Amor de Perdição - Cap. 7: Capítulo 7 Pág. 41 / 145

Os assassinos, a dez passos, viram de frente erguerem-se os dois vultos, e ladearam cada qual para seu lado, um galgando os socalcos de uma vinha, o outro atirando-se a uns silveirais.

– Atira ao da esquerda! – disse João da Cruz.

Foram simultâneas as explosões. A pontaria do ferrador fez logo um cadáver. Os balotes do arrieiro não estremaram o outro entre o carrascal onde se embrenhara.

A este tempo assomava Simão no teso donde lhe tinham atirado, e corria ao ponto onde ouvira os segundos tiros.

– É vossa senhoria, fidalgo? – bradou o ferrador.

– Sou.

– Não o mataram?

– Creio que não – respondeu Simão.

– Este desalmado deixou fugir o melro – tornou João da Cruz – mas o meu lá está a pernear na vinha. Sempre lhe quero ver as trombas…

O ferrador desceu os três socalcos da vinha, e curvou-se sobre o cadáver, dizendo:

– Alma de cântaro, se eu tivesse duas clavinas, não ias sozinho para o Inferno.

– Anda daí! – disse o arrieiro – deixa lá esse diabo, que o senhor doutor está ferido num ombro. Vamos depressa que está o sangue a escorrer-lhe.

– Eu vi duas cabeças a espreitarem-me de cima da ribanceira, e cuidei que eram vocês – disse Simão, enquanto o ferrador, com a destreza de hábil cirurgião, lhe enfaixava com lenços o braço ferido.

– Parei o cavalo, e disse: «Olé! há novidade?» Logo que me não responderam, saltei para terra; mas ainda eu tinha um pé no estribo quando me fizeram fogo. Quis saltar à ribanceira, mas não pude romper o mato. Dei uma volta grande para achar subida, e foi então que dei fé de estar ferido…

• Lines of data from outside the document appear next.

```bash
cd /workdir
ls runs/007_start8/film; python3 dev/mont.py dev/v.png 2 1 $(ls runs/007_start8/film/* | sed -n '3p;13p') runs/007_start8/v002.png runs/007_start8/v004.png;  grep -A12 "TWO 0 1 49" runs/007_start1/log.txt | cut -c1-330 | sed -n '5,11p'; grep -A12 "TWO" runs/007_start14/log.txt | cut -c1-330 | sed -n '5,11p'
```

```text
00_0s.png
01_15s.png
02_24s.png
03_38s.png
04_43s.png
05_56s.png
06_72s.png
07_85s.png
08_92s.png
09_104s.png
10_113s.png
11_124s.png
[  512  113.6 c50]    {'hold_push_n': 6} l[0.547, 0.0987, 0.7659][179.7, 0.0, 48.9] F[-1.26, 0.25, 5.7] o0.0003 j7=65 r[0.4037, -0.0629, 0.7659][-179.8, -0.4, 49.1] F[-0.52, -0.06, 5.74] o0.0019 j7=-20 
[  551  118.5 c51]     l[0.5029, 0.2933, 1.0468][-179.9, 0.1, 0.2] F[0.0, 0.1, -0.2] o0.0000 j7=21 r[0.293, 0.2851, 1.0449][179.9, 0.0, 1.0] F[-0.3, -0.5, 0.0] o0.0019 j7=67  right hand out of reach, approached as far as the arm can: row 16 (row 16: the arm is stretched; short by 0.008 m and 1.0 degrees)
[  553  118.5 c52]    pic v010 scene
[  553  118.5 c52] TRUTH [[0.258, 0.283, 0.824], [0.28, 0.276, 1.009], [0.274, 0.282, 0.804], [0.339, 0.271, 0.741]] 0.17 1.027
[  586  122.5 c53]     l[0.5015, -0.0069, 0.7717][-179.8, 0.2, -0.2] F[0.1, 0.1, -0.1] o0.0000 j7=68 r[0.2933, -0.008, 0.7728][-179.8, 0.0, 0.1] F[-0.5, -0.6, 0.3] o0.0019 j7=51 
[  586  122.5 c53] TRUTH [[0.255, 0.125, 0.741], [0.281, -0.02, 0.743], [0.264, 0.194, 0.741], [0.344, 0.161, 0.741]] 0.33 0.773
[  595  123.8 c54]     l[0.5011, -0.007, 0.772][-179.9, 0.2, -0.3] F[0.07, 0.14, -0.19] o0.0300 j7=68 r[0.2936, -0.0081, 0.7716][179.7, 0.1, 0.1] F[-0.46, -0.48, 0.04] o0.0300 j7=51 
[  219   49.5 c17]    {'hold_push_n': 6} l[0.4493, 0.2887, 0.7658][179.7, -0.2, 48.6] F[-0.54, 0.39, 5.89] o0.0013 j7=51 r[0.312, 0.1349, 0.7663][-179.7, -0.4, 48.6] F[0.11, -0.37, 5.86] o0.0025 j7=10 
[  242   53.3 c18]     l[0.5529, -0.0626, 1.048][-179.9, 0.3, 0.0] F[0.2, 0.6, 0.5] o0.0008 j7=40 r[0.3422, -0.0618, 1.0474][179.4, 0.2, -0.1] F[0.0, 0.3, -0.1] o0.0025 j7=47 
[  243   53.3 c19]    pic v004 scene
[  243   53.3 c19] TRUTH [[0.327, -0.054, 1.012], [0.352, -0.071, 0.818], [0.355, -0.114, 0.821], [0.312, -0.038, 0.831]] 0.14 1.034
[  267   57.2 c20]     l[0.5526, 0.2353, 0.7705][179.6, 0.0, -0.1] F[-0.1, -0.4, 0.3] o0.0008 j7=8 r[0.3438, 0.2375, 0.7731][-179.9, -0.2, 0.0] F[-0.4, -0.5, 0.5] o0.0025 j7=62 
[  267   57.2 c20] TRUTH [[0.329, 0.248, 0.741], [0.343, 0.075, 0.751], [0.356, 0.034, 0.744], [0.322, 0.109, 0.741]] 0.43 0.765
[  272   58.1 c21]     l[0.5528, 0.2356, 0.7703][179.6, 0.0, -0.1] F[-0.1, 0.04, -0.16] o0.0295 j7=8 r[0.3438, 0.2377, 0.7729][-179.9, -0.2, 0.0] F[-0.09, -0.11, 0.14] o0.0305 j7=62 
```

– Isto é uma arranhadura – disse João da Cruz. – Olhe que eu sei disto, fidalgo! Estou afeito a curar muitas feridas.

– Nos burros, mestre João? – disse o ferido, sorrindo.

– E nos cristãos também, senhor doutor. Olhe que houve em Portugal um rei que não queria outro médico senão um alveitar. Hei-de mostrar-lhe o meu corpo que está uma rede de facadas, e nunca fui ao cirurgião. Com ceroto e vinagre sou capaz de ir ressuscitar aquele alma do diabo que ali está a escutar a cavalaria.